Yesterday, as my Facebook friends know, I read a young adult novel that emerged from the gates so high on hype, so overloaded with blurb promise, that it seemed it would be a national tragedy if we didn't all stop and read at once. Sure, there were cautions laced into many reviews. Still, there was overwhelming hype.
I rarely bend to hype.
This time I did.
I bought the book. I read.
I wonder how I would have felt about this book had there not been a blazing publicity campaign, and if I had not felt manipulated into reading. Would I have been more forgiving about its thin characterizations, its one-sided plot, its glib sleights of hand? Would I have received the book as I receive most books—as the best a well-meaning author could do?
Would I have found more to like?
Would I have drawn more gentle conclusions?
Would I give another book by this author a chance?
I suspect the answer is yes to all of the above. The narrative flaws would still be there, of course. The thinness, the surface crawl. But I suspect that I wouldn't feel angry (for in this case I felt angry) as I turned the last page. I wouldn't feel somehow stolen from. I wouldn't feel explicitly manipulated.
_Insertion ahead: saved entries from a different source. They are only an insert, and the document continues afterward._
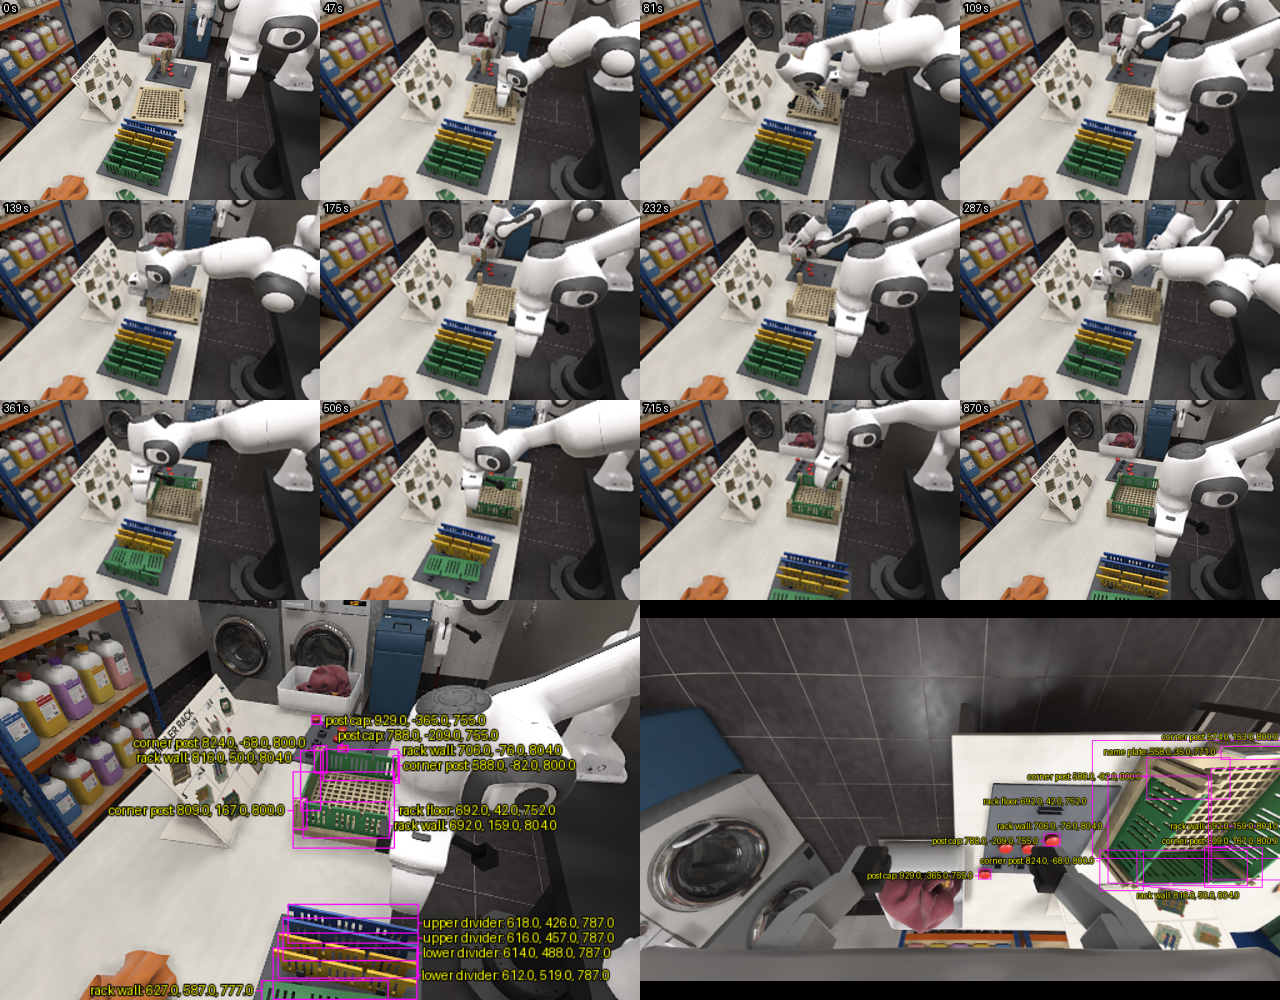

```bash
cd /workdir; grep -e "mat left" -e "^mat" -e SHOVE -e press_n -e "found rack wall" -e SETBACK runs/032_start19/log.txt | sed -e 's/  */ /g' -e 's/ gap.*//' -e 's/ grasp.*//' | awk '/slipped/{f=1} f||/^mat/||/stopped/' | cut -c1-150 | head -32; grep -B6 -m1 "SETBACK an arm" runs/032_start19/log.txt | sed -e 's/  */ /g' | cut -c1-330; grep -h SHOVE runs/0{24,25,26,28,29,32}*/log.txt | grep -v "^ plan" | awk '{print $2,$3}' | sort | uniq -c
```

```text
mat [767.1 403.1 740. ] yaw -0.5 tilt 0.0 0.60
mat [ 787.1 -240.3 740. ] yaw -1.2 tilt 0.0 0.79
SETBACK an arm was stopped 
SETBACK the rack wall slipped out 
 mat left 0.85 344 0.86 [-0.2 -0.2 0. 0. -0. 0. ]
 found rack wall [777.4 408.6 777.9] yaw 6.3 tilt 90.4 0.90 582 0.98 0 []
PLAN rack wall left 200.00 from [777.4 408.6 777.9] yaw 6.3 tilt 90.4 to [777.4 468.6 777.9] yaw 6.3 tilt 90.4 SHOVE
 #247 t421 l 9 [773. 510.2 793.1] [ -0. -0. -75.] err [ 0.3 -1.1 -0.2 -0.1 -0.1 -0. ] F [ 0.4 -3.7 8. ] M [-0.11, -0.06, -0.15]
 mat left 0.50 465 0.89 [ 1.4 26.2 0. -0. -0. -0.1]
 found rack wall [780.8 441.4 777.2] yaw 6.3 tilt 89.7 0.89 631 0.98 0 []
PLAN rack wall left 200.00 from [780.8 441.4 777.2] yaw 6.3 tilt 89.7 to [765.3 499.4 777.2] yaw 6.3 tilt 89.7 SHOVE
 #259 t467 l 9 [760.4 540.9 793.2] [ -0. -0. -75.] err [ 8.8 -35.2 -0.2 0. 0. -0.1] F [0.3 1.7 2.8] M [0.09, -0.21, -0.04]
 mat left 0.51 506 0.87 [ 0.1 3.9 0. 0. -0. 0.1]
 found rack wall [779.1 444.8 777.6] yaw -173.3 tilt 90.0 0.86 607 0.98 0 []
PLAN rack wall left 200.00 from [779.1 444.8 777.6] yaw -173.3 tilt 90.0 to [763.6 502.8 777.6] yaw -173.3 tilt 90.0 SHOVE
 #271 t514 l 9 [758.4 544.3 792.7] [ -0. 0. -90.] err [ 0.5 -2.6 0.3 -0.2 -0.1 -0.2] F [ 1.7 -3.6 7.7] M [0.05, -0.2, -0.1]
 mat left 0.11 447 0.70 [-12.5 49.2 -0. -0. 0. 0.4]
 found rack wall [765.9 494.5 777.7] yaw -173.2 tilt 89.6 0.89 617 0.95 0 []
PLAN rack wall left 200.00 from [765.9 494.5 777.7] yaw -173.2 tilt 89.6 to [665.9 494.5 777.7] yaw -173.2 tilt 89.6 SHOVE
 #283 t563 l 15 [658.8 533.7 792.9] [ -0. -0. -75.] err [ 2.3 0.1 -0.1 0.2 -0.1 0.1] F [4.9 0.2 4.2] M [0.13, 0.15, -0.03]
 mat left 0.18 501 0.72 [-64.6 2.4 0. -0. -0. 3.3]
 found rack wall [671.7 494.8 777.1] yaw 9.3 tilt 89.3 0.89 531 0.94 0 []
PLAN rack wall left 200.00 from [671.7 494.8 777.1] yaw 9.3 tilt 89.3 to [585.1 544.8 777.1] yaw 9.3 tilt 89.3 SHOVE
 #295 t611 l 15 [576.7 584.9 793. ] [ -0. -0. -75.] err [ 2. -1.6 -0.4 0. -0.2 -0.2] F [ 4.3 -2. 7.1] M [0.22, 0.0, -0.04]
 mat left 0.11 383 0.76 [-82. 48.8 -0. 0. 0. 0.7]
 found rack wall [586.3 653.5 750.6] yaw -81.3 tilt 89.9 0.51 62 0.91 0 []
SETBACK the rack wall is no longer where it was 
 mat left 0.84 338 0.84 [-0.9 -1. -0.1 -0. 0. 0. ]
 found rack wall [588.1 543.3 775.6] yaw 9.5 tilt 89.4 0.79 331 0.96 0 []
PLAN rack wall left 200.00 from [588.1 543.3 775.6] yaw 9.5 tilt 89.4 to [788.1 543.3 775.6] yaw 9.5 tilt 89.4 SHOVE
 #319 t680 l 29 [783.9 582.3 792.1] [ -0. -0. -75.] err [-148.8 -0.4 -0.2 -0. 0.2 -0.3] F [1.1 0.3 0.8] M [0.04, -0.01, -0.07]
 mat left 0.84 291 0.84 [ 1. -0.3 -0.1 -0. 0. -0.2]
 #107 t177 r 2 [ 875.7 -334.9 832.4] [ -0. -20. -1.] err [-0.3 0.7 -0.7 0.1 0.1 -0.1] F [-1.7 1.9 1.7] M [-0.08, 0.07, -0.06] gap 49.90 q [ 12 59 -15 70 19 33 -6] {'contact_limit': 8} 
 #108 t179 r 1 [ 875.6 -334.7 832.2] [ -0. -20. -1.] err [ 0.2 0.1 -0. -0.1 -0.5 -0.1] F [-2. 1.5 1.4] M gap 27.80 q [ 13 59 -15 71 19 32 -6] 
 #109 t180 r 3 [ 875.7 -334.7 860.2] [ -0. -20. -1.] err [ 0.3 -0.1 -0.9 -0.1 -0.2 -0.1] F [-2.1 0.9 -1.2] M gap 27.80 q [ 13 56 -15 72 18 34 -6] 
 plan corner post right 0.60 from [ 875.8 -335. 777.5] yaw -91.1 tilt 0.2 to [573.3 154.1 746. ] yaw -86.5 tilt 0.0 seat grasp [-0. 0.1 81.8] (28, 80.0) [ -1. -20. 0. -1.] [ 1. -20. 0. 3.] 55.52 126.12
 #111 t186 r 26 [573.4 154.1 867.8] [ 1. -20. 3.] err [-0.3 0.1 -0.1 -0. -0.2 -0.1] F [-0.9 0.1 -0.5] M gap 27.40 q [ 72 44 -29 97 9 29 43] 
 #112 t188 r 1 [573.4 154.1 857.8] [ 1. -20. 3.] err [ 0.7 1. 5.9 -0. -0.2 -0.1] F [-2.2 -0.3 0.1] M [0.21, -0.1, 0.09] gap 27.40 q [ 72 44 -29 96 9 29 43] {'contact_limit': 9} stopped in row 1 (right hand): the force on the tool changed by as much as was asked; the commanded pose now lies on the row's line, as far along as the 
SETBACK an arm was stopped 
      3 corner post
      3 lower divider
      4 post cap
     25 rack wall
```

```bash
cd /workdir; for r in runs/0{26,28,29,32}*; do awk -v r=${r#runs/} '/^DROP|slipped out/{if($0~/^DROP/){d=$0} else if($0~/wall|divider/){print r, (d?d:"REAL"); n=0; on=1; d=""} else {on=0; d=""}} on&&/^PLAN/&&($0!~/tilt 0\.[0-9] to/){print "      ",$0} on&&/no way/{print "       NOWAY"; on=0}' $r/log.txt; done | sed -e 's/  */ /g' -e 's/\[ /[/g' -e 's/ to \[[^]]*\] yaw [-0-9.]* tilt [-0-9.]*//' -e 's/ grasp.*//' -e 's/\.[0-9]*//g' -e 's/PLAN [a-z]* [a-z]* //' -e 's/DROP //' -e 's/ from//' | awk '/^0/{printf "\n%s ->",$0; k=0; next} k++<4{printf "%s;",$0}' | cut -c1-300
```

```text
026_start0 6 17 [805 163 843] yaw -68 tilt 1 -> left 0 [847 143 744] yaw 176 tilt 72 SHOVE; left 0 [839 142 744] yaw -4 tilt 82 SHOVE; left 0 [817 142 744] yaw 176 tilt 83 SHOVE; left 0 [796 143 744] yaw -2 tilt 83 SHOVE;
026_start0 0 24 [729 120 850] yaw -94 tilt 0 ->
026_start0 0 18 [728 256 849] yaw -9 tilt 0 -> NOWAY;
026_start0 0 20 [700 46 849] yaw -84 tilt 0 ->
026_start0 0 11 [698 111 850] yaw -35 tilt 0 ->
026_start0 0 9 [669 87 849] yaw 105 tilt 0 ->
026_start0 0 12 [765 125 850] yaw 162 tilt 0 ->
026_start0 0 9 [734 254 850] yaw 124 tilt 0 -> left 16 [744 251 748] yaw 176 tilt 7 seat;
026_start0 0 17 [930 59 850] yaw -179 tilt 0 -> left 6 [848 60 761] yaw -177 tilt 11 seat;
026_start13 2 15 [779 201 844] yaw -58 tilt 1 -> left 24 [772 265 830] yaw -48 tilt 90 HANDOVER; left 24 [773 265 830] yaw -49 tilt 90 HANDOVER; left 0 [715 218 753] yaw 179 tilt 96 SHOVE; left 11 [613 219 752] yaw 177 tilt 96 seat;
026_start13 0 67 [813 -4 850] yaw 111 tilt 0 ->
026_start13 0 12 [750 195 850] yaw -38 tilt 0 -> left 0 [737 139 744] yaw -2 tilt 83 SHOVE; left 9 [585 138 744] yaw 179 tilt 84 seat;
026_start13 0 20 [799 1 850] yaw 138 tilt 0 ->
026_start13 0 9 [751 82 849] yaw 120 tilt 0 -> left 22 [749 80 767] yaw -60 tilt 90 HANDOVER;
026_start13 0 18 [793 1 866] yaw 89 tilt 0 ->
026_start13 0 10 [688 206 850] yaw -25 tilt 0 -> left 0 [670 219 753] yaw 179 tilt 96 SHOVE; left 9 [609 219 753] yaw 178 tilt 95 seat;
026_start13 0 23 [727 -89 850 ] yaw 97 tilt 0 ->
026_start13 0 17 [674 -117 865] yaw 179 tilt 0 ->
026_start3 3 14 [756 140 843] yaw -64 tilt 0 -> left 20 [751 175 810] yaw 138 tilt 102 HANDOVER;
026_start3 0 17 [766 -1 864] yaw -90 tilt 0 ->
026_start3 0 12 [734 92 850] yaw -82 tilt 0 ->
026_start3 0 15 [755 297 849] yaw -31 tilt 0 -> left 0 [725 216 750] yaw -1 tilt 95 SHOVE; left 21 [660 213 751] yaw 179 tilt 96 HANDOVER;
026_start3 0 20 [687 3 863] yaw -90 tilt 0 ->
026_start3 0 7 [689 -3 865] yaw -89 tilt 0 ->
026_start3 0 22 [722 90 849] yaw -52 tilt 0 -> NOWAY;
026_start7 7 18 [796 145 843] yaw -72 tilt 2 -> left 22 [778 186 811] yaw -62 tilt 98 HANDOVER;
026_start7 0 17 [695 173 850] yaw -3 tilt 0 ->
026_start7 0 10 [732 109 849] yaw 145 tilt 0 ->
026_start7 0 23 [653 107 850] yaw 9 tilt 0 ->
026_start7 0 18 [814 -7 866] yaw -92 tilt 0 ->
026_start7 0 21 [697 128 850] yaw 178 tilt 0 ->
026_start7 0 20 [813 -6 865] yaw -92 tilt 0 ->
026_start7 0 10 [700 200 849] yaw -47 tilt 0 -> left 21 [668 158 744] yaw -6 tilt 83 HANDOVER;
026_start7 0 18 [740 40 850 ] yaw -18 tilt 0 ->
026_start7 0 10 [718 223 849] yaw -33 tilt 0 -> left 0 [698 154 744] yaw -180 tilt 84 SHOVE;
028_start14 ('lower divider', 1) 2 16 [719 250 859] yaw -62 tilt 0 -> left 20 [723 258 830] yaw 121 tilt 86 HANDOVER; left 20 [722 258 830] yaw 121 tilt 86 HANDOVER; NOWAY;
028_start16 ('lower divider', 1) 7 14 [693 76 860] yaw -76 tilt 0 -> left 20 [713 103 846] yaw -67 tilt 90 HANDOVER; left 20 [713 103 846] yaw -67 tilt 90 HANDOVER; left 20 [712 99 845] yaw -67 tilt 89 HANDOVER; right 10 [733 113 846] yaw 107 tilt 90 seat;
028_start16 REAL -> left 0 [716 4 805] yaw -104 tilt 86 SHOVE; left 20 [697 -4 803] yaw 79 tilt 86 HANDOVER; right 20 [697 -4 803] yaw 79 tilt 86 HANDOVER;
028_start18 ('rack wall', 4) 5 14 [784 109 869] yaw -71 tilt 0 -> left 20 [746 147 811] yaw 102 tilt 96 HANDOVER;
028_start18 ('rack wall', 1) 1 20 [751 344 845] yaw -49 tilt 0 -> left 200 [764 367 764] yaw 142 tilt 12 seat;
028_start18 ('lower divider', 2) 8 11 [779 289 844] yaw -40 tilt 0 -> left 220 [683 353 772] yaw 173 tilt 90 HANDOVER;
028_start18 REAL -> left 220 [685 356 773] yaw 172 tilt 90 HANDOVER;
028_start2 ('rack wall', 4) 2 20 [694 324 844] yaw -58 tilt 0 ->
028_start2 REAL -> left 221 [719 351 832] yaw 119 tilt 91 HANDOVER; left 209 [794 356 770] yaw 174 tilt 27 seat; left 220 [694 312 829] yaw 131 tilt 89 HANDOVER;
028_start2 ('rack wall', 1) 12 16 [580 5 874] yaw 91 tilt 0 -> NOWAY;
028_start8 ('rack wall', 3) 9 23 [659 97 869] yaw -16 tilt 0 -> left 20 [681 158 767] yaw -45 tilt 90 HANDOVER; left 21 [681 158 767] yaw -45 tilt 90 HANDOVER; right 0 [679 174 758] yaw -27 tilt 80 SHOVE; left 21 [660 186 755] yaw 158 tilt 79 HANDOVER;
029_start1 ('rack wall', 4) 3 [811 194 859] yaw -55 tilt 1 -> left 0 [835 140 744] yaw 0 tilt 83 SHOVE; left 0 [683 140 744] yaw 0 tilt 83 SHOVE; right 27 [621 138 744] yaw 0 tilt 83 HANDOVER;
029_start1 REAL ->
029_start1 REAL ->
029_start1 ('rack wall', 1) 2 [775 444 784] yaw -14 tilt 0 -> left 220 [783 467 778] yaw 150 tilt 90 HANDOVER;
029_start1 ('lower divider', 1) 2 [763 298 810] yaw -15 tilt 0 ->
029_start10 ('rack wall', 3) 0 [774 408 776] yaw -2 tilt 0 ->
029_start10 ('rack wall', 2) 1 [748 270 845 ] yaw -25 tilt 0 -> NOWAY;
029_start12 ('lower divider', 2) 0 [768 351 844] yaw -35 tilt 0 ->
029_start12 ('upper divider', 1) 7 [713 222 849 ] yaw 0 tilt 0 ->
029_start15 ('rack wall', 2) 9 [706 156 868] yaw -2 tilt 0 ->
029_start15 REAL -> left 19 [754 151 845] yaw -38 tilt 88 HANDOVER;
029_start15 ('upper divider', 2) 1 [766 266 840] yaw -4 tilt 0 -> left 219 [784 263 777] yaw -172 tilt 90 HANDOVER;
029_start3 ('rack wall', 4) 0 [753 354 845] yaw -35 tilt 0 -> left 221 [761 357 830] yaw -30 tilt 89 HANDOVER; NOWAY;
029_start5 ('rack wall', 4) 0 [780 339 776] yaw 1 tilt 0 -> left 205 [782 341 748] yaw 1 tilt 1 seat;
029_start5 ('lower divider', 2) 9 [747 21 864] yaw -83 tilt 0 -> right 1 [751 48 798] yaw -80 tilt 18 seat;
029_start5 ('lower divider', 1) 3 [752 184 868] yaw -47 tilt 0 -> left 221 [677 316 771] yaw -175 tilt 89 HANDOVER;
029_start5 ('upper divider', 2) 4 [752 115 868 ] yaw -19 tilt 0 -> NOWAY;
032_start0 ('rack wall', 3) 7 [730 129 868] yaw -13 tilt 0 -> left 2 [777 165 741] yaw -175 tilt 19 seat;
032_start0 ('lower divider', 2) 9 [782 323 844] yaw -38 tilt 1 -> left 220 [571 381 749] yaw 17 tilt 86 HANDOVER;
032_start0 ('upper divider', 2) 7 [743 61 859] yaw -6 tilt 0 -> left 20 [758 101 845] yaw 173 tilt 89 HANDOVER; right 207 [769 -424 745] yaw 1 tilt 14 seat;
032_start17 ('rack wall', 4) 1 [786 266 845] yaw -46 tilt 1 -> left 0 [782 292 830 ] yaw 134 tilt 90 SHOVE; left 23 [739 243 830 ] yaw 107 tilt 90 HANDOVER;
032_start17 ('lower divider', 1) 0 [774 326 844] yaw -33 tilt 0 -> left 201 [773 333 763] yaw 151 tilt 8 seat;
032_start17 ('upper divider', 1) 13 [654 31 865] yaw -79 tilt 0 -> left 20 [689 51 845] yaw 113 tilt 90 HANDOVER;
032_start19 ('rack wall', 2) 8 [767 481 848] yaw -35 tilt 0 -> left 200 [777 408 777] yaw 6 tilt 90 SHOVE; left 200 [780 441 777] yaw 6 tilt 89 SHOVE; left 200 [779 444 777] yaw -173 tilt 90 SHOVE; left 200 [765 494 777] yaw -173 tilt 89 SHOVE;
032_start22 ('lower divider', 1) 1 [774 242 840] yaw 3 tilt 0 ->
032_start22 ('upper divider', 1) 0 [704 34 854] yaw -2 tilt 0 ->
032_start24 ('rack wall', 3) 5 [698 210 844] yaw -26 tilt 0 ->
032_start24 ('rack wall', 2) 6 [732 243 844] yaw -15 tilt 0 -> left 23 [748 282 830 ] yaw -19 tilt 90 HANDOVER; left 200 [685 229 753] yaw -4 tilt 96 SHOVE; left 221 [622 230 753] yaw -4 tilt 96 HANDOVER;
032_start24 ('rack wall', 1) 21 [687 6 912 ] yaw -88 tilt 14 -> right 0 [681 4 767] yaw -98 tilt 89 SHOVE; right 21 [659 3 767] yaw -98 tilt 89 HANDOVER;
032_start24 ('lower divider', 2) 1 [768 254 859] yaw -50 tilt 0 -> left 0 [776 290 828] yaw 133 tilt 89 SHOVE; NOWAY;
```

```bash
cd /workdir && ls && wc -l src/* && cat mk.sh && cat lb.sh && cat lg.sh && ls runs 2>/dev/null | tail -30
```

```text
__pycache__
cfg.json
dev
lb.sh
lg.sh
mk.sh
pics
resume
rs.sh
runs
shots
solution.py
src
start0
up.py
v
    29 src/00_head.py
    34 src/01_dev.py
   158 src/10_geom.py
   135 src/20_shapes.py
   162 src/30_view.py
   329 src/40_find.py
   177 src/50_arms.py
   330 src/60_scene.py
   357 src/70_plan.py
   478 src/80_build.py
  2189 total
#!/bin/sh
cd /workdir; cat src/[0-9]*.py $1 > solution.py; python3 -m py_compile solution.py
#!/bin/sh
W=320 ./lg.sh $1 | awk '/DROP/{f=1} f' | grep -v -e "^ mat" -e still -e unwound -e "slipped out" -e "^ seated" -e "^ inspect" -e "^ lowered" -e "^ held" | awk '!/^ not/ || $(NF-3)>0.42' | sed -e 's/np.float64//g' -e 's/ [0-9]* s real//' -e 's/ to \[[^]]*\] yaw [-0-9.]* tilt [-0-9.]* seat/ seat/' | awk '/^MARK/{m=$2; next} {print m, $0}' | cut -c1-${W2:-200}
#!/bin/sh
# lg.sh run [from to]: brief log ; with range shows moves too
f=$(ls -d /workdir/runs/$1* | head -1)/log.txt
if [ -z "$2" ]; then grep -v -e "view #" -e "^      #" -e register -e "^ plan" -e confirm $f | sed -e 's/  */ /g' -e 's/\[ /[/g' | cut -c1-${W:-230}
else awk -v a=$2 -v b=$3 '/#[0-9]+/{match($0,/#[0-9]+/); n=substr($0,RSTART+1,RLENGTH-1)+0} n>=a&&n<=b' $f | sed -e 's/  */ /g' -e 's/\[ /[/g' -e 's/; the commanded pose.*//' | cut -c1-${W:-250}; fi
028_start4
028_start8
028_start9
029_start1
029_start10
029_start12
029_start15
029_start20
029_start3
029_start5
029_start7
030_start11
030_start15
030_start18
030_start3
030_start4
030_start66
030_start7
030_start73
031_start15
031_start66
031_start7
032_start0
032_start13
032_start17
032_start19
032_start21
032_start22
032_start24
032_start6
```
How complicit are authors in their own marketing campaigns? How do they really feel, behind the labels and the P.R. promise? It's different for everyone, of course, and no one can know how a hyped author actually feels when the book arrives with trumpets blaring.
But I think the book world, and book people, would be better off without shouting quite so loud about a package. Tell us what the book is and who loved it, absolutely. But keep that language real. Keep it realistic, too. Let us feel as if we found a book, and weren't commanded into reading.